Apesar do “Depression’s Upside” abordar uma teoria, a análise de Jonah Lehrer termina seguindo sutilmente (ou não) o caminho defendido na publicação de Thomson e Andrews. Com um direcionamento questionável do início ao fim, o artigo não tem um final espetacular, mas ainda assim é uma leitura intrigante para os amantes da área. Vale ressaltar que a publicação é de 2010, logo, muito do que se lê no artigo deve ser confrontado na atualidade, a exemplo do questionamento sobre a eficácia de antidepressivos durante o texto que, hoje, é comprovada cientificamente.
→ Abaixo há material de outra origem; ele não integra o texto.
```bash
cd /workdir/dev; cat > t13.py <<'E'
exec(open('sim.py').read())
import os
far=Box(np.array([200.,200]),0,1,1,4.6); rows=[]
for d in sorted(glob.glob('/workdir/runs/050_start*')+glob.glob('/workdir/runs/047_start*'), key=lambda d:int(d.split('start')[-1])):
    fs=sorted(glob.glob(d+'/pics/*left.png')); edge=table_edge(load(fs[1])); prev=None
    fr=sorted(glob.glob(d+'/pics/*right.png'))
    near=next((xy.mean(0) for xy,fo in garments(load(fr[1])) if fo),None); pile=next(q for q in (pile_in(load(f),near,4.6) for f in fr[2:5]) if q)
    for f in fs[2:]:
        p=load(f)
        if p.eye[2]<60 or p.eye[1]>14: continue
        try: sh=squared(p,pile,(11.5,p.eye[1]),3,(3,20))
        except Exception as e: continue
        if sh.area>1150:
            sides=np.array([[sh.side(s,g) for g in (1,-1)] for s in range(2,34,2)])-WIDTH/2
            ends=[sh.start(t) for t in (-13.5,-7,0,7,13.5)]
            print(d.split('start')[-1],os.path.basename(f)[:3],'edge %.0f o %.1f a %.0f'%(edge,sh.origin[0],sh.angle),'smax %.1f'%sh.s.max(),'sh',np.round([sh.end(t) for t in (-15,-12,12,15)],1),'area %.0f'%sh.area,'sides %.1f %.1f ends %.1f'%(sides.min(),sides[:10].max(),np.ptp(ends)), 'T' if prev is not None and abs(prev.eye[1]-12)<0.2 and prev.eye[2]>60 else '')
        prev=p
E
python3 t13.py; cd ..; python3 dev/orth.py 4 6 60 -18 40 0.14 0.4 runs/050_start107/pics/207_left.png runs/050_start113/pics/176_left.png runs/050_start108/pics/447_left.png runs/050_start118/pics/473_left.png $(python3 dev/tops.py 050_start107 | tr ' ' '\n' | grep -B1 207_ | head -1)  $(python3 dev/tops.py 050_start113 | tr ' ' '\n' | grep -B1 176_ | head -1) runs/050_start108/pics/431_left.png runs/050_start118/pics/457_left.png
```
Podemos avaliar, a partir da leitura, a necessidade de consumir conteúdos de segmentos diferentes do jornalismo, pois, apesar de o “Depression’s Upside” abordar uma teoria, basta um olhar menos crítico para que o plano teórico se torne efetivo, assim como é visto atualmente, dez anos após a publicação de Lehrer. Transtornos psicológicos, como a depressão, são um assunto recorrente na imprensa já que, de acordo com a OMS, cerca de 800 mil pessoas morrem anualmente vítimas de suicídio no mundo. Assim, é possível verificar com clareza a importância fundamental do jornalismo na evolução de questões como essa.